From this it would appear that the injuries of Ronald Moe were of considerable duration; that they involved considerable pain and suffering, surgery, medical treatment by way of physical therapy after the surgery, and that the possibility of the insertion of the metal plate screwed into the bone might stimulate the growth thereof in a young boy which would require examination every six months to determine whether such stimulation of the bone growth was taking place, so that effective treatment could be administered if the plate was stimulating the growth of the bone.

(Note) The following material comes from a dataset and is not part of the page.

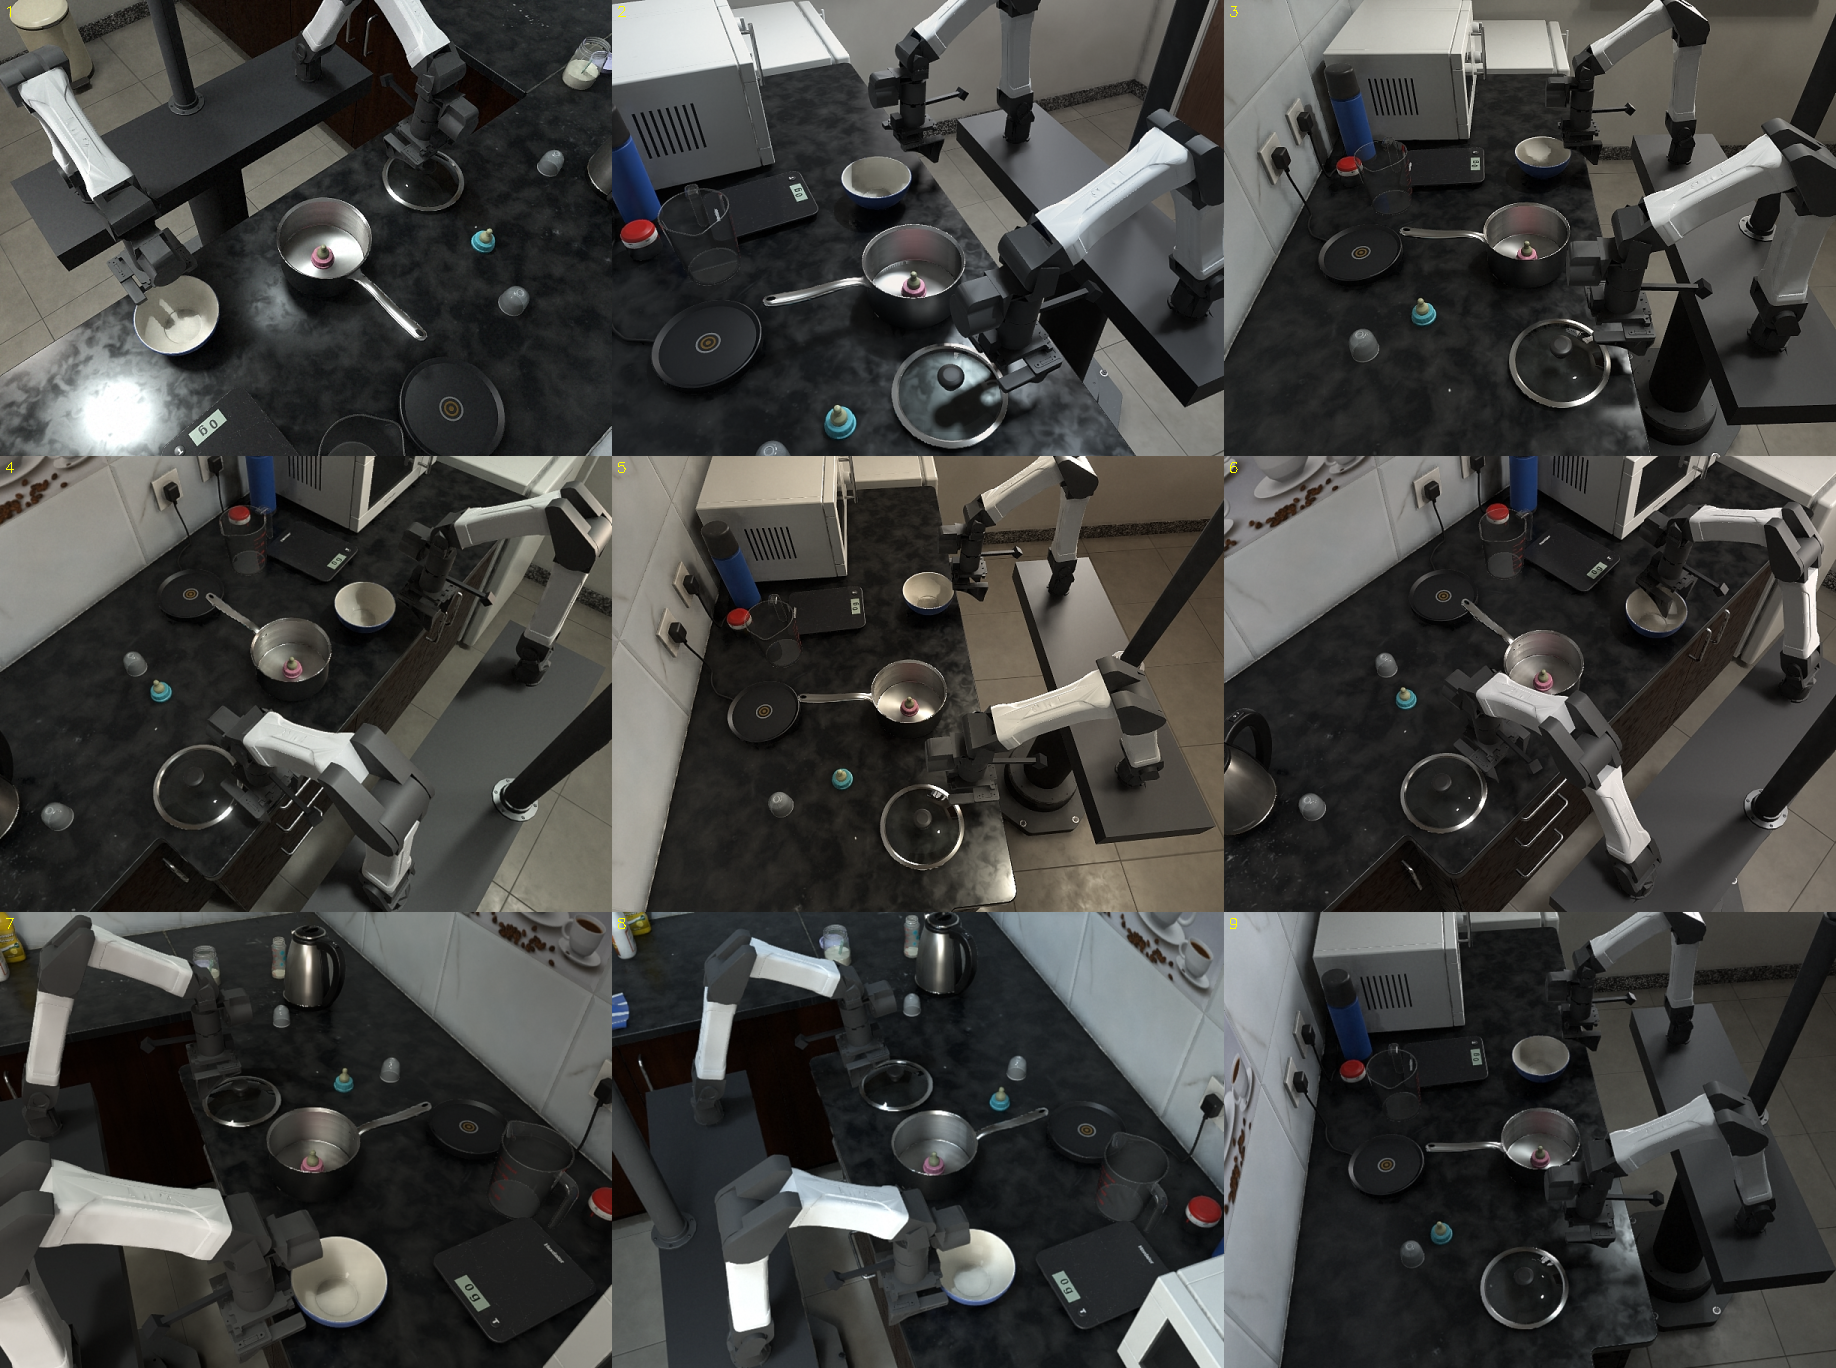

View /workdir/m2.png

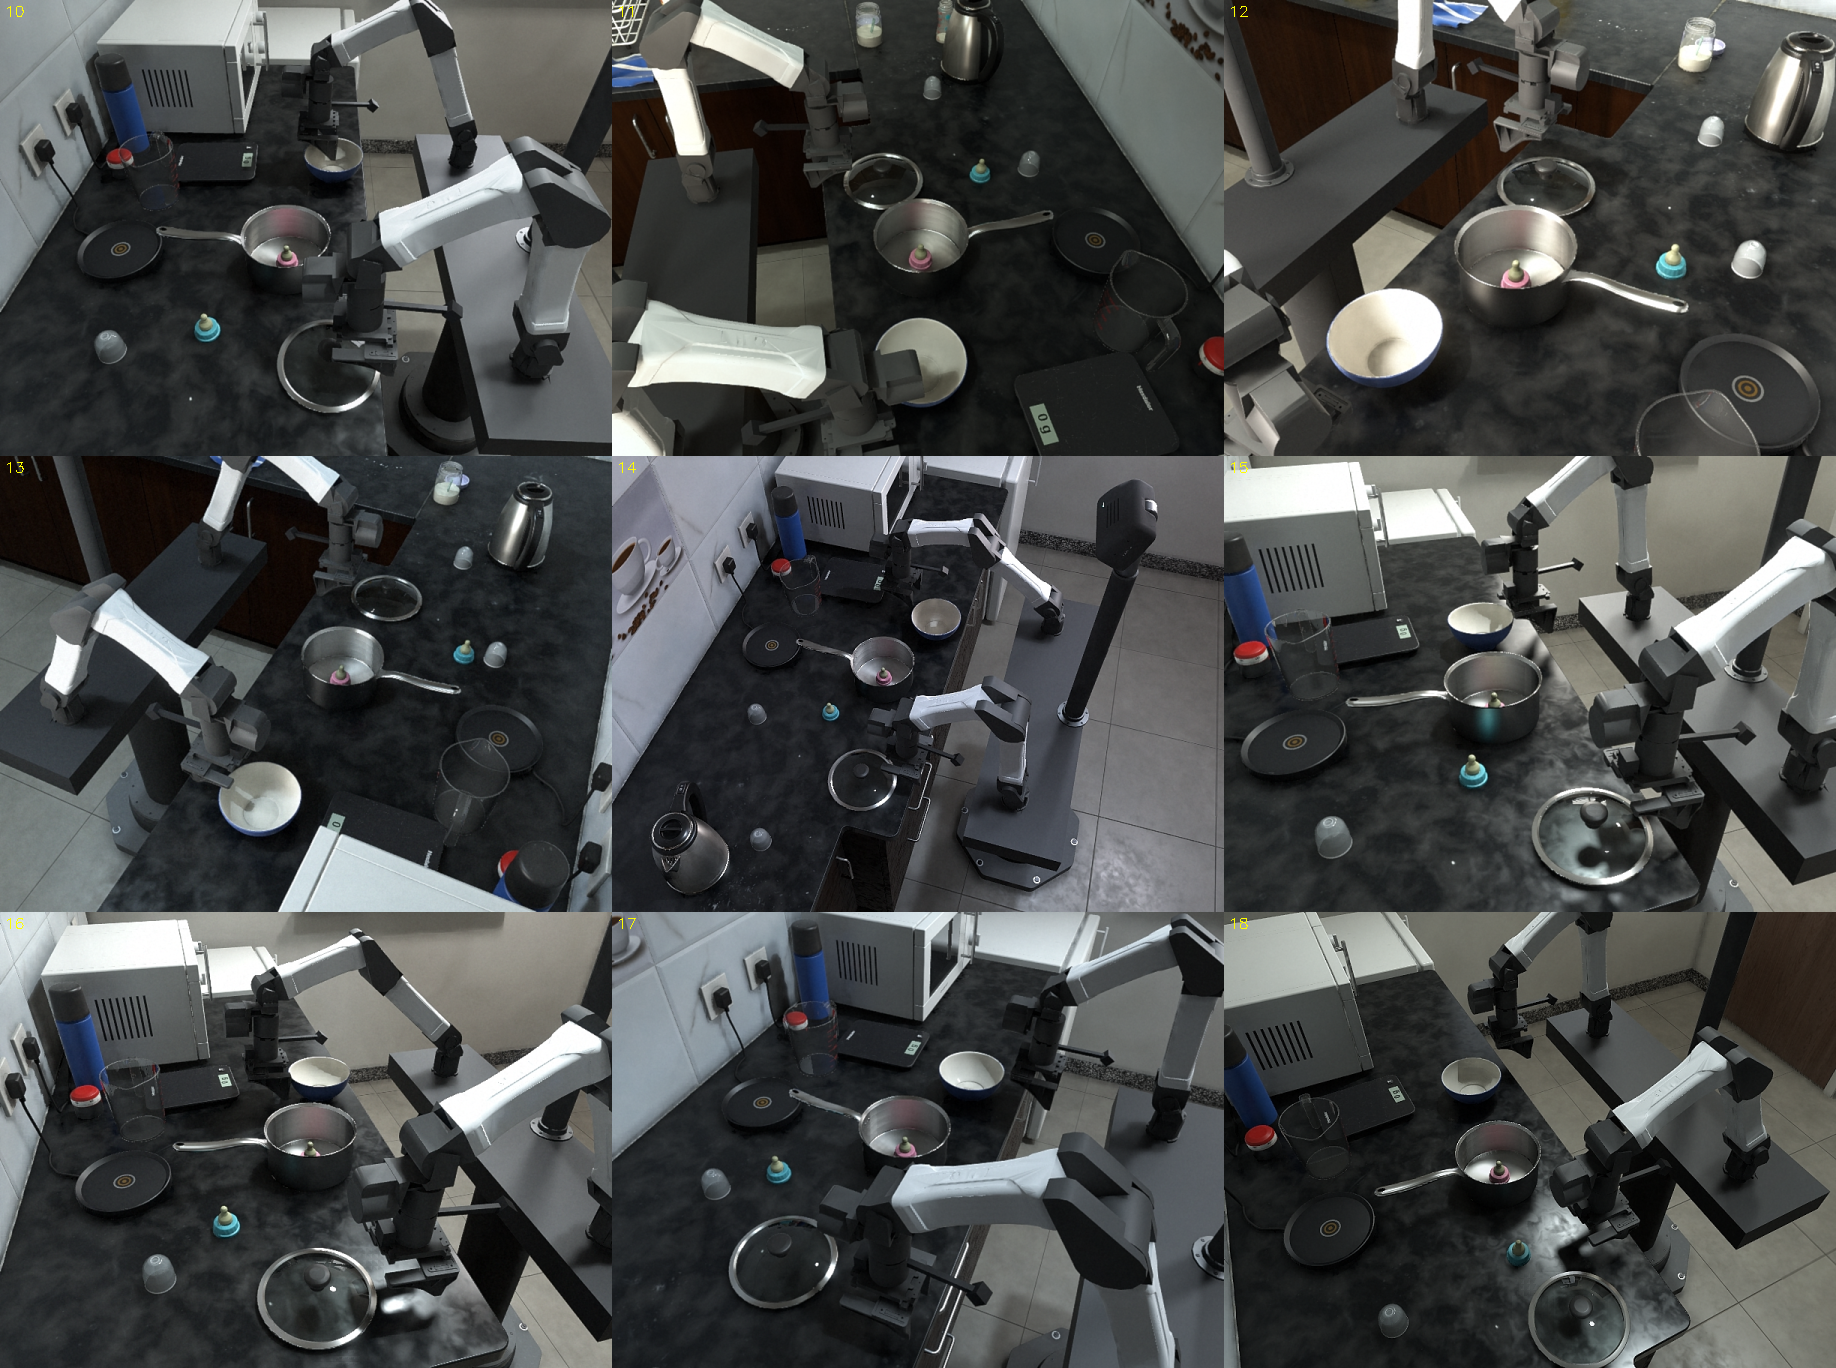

When all of these things are considered, it cannot be said that the verdict was excessive or that the jury was influenced by passion or prejudice in arriving at its verdict in favor of Ronald Moe. In this connection it must be remembered that this collision and the injuries resulting to Ronald Moe occurred in Cass County, North Dakota; that the actions were tried in Devils Lake, Ramsey County, North Dakota, where the defendant had been a long time resident. The defendant, therefore, had the advantage of having these two cases tried and heard in his own community, while the plaintiffs were entire strangers therein. The verdict cannot be said as a matter of law to have been excessive. See Loveland v. Nieters, N.D., 54 N.W.2d 533.
We find no error in the record that would warrant a reversal of the judgments for the plaintiffs. The orders denying judgments notwithstanding the verdicts or in the alternative for a new trial and the judgments in both cases are affirmed.
BURKE, C. J., and GRIMSON, SATHRE and MORRIS, JJ., concur.